Dernier point, le document est étrangement silencieux sur ce qui se passe à La Défense. Jusque-là grand contributeur au budget de notre ville, la poule aux œufs d’or est sur le point de disparaître. Il faut désormais trouver plusieurs dizaines de millions d'euros pour remettre à niveau la dalle, les tunnels et entretenir ce patrimoine. En plus, le modèle économique s’essouffle et la Défense perd de son attractivité. M Kossowski, vous êtes vice-président de l'Epadesa, membre du conseil d'administration de Defacto et donc parfaitement informé des difficultés économiques de La Défense. La situation financière de l’EPADESA a un impact sur les capacités de financement de DEFACTO dans lequel notre commune joue un rôle important. Ces difficultés pèseront inévitablement sur le budget de notre ville. Pourquoi continuer à se voiler la face au risque de mettre les finances de la ville en danger. Car pour ce qui concerne le financement, le document d’orientation budgétaire est particulièrement elliptique. On souhaite maintenir un faible taux d’endettement et un faible niveau d’imposition. Cela ressemble plus à un vœu pieu qu’à une prise en compte de la réalité.

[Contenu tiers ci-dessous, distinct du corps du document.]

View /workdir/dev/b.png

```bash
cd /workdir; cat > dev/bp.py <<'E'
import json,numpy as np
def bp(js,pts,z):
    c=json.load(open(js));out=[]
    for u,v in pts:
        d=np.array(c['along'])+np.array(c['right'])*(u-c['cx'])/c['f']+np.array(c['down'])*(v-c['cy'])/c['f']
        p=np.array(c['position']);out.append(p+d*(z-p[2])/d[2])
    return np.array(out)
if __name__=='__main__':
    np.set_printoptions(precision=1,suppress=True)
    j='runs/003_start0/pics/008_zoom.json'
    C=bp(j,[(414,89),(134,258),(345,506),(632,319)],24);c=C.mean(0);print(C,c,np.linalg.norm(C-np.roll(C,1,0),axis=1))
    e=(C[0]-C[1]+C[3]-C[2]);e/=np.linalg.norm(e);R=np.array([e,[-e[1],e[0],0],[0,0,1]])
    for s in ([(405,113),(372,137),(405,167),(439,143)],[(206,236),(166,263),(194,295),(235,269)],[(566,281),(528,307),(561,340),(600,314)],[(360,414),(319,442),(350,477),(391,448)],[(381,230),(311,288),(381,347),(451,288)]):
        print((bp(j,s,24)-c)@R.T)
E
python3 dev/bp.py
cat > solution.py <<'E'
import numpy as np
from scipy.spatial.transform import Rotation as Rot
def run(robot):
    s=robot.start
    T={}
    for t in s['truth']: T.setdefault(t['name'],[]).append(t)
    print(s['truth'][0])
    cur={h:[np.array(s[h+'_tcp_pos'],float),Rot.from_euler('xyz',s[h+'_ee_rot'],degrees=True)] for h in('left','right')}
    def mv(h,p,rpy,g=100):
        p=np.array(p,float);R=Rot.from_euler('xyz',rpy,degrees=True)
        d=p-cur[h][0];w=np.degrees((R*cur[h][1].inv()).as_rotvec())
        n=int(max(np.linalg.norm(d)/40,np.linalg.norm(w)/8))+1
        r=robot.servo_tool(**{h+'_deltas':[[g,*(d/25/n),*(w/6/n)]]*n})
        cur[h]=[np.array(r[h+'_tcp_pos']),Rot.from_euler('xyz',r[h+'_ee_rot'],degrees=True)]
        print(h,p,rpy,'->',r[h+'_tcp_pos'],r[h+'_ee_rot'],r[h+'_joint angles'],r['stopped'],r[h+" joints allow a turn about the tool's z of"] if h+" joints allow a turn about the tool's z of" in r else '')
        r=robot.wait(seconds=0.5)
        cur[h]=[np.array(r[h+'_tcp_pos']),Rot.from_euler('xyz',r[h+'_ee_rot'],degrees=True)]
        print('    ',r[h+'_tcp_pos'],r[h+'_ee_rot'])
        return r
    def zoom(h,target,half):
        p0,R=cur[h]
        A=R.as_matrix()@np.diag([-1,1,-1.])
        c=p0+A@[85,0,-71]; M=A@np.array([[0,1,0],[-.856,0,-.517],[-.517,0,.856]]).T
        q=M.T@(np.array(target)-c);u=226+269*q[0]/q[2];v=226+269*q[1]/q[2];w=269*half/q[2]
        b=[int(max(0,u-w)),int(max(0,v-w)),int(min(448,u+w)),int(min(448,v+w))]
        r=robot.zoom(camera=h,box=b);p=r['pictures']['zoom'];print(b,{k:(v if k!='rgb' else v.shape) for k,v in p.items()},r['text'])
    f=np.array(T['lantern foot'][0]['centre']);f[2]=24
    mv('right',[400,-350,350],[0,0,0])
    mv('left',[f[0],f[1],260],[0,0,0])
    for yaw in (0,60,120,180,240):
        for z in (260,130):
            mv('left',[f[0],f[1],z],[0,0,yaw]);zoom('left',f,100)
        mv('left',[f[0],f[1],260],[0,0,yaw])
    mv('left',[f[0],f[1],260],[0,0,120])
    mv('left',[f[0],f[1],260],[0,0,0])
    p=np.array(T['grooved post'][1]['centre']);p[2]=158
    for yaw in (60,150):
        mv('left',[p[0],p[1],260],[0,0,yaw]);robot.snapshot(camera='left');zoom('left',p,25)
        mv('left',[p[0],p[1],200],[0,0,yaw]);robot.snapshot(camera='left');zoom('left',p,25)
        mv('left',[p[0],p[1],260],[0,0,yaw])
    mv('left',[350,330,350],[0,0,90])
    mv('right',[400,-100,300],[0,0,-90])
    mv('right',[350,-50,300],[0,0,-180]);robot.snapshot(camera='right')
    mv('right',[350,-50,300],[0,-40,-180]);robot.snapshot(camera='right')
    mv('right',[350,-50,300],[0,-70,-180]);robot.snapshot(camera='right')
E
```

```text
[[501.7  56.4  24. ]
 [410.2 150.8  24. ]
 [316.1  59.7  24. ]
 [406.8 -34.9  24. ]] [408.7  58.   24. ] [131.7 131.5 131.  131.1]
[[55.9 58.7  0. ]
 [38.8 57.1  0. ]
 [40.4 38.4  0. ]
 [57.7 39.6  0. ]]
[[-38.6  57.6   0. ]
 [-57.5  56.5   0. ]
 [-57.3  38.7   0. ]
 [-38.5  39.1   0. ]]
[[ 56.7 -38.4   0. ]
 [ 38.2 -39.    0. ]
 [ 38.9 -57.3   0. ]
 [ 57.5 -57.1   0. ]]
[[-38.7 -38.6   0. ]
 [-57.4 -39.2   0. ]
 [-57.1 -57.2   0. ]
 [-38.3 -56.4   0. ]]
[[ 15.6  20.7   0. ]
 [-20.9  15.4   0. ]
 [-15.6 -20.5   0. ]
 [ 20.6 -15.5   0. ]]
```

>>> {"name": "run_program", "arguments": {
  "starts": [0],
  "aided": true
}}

Pour résumer, le document d’orientation budgétaire est extrêmement incomplet. Il passe sous silence nombre d’éléments indispensables à une mise en perspective et à une compréhension des enjeux qui s’offrent à notre ville pour les années à venir. Ainsi les projets proposés apparaissent sous-dimensionnés et ne permettent pas de répondre aux besoins des habitants de notre ville. Les quelques projets intéressants (accessibilité, centre pour enfants autistes, épicerie solidaire) traînent en longueur sans que l’on puisse voir les progrès faits d’une année à l’autre. De nombreuses études sont faites mais apparaissent éparpillées sans vision globale ni classement des priorités. La politique d’une ville de cette importance ne s’improvise pas. Elle est le fruit d’une vision, d’une ambition dont nous ne voyons ici nulle trace."